Interestingly, many American Leftists saw NATO as a direct agent of American Imperialism and hegemony. This was not the view in Western Europe. In reality, it was the post war Labour government in Britain, especially its Foreign Secretary, Ernest Bevin, that was one of the moving forces in trapping the US into NATO. The aim was as the old phrase has it, that it would keep "the Americans in, the Russians out, and the Germans down." Far from dancing on the string of Washington, the alliance operated on the principle of total consensus of all members. When the time came to assemble such a consensus of such a heterogeneous group, the lowest common denominator was a bombing campaign. Operating by consensus does not, unfortunately, give much scope for flexibility, but at least it preserves norms of consultation that should mitigate any claims of unilateralism. By the time the choices had to be made, it was becoming apparent that some at least of the Europeans, not least the British Labor government, were far more hawkish than the Clinton administration. In his memoir of his tenure as UN Secretary General, Boutros Ghali describes how Clinton responded to media pressure to do "something" over Bosnia. This, he says, "seemed to be air strikes, which would punish the Serbs and provide the United States and NATO with the appearance of decisiveness without risking unacceptable military losses on the ground." The man derided for being anti-Bosnian declared that at Srebrenica, "Nothing can excuse the atavistic cruelty of the Serbs; the incompetence of the international community in no way diminishes their guilt." (Boutros Boutros Ghali Unvanquished, Random House, 1999 pps 92-93) It was clear that similar considerations of polity and incompetence played a part in policy-making over Kosovo. It was not the result of US bellicosity, but rather the absence of any track record of firmness which encouraged Milosevic to think he could get away with his atrocities. However, this would be lost on many American socialists, who acted as if this were a one-off conflict with no antecedents. Despite their alleged internationalism, they seemed to share the general American insularity. Indeed, that is somewhat unfair: they seemed to share a particularly conservative Know-Nothingism. Vukovar, Sarajevo, Srebrenica meant nothing to them, and even when their significance was explained, showed an equal lack of empathy for the victims there as they did for the Kosovars.
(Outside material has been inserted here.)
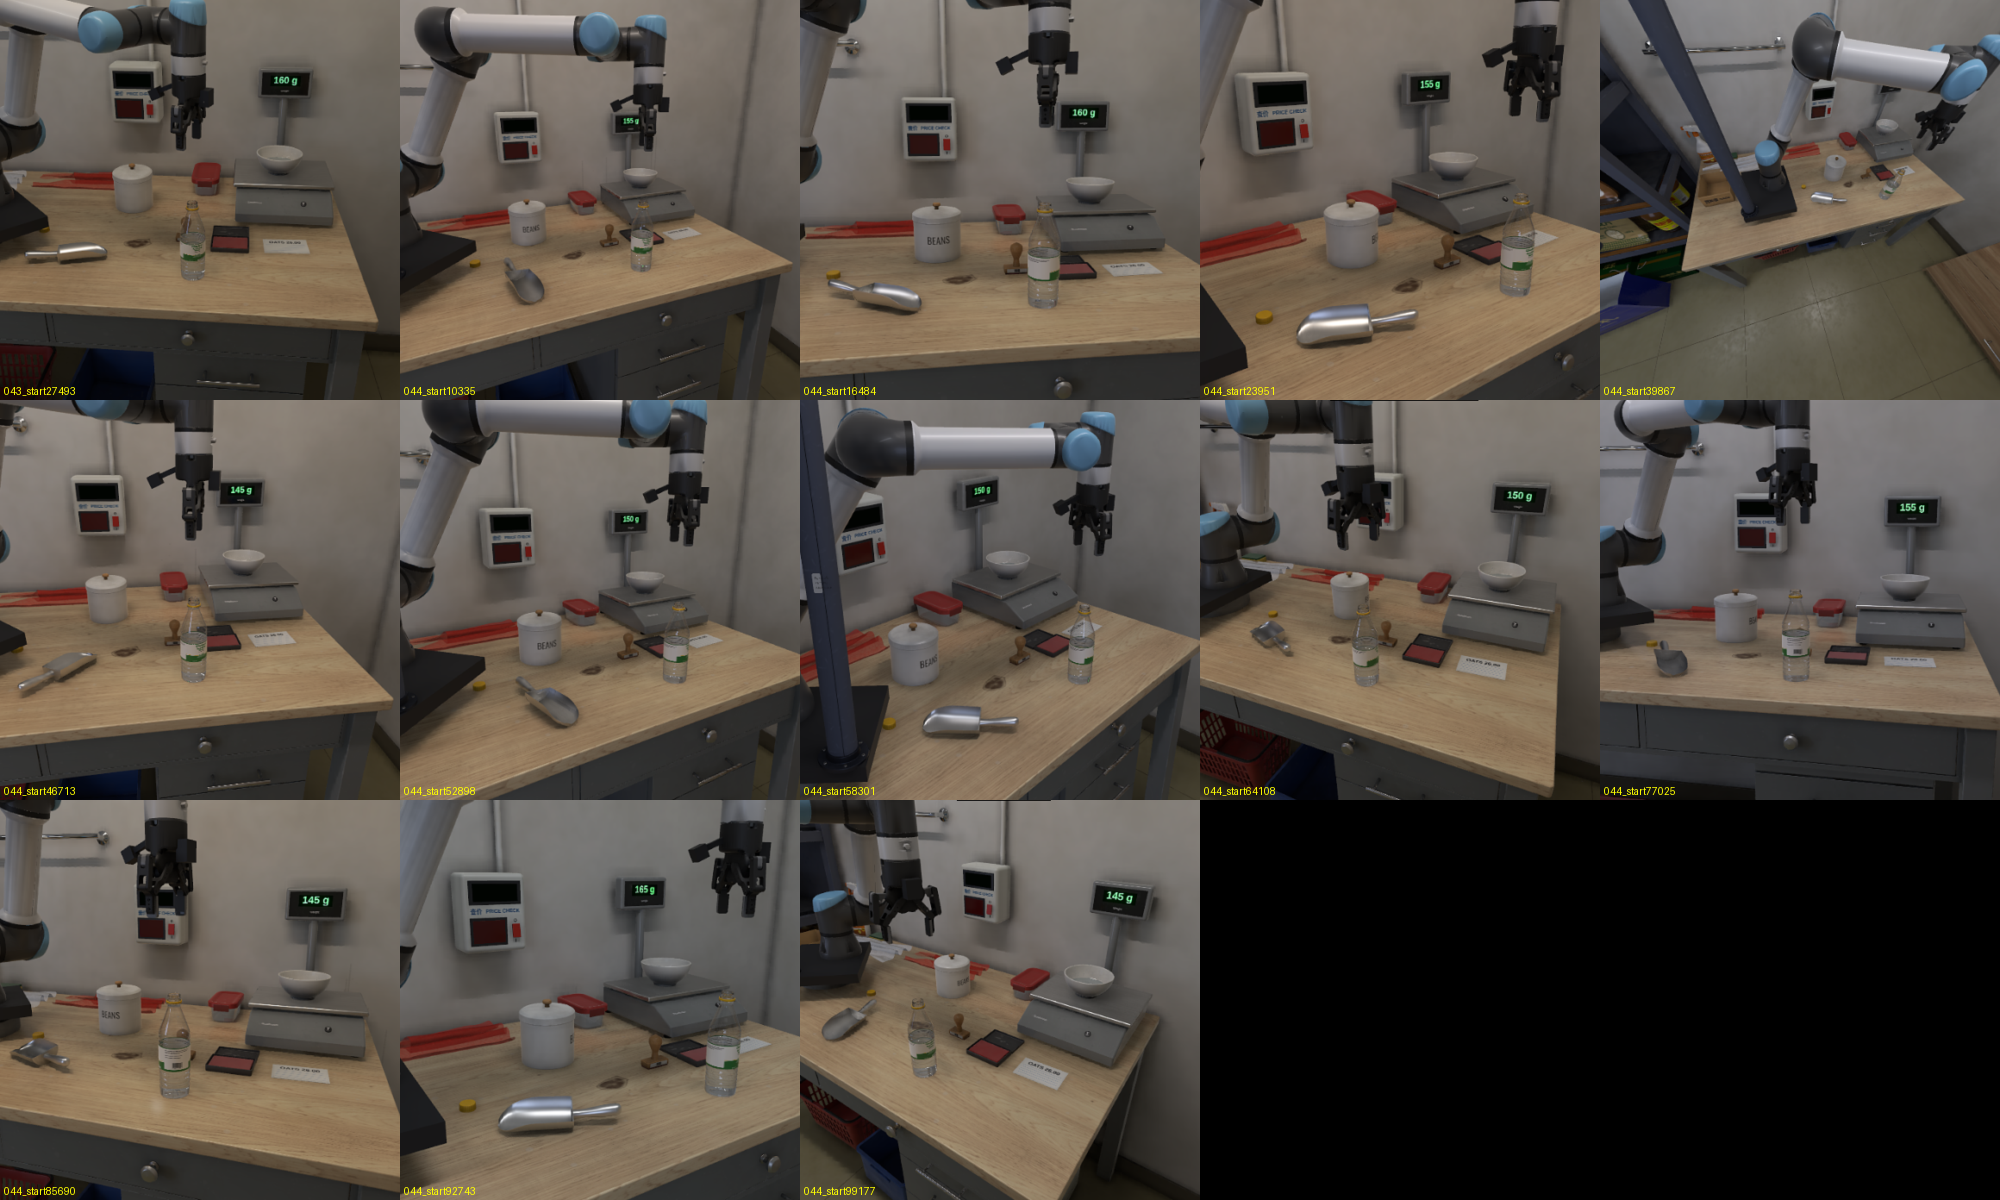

Another argument was that effectively, only saints could be victims. Some Kosovo Albanians were involved in smuggling, prostitution and similar Mafia activities. Some of the money and personnel were involved in the KLA, and therefore all Kosovars were unworthy of support. The irony is that the source for these stories was Milosevic's regime, which is based on a kleptocratic caste of smugglers - and whose servants have been credibly accused of mass rape in Bosnia and Kosovo. Since all arguments are ad-nationem, needless to say, such accusations only have culpatory effect against Kosovars. This last sentence is a little ambiguous to me: clarify.... Then there was an argument from history. Edward Said and Noam Chomsky set the tone for many. They both admitted that what the Serbs were doing in Kosovo was evil. However, they then looked at the record of inaction by the West, in Palestine, East Timor, Kurdistan and so on, and therefore deduced that any action over Kosovo could not be for good motives and should therefore be opposed. Both were clearly worried about the dilemma presented by the obvious Serb atrocities, and both in their various ways decided that no one should undertake the role of the Samaritan. As Chomsky summarized, "One choice, always, is to follow the Hippocratic principle: "First, do no harm." If you can think of no way to adhere to that elementary principle, then do nothing. There are always ways that can be considered. Diplomacy and negotiations are never at an end." (The Current Bombings Behind the Rhetoric. N Chomsky, Znet) It would have been interesting to see the reaction to continuing negotiations with someone whose minions were simultaneously and visibly shooting whole families and stuffing them down wells. Even more interestingly East Timorese leader Ramos-Horta supported NATO action on the much more practical reasoning that it was indeed about time the West started taking robust action in favor of oppressed people, and that this was a welcome precedent. (Fraid Not this late maybe if its not alte, on return or call John Miller of the ET support group)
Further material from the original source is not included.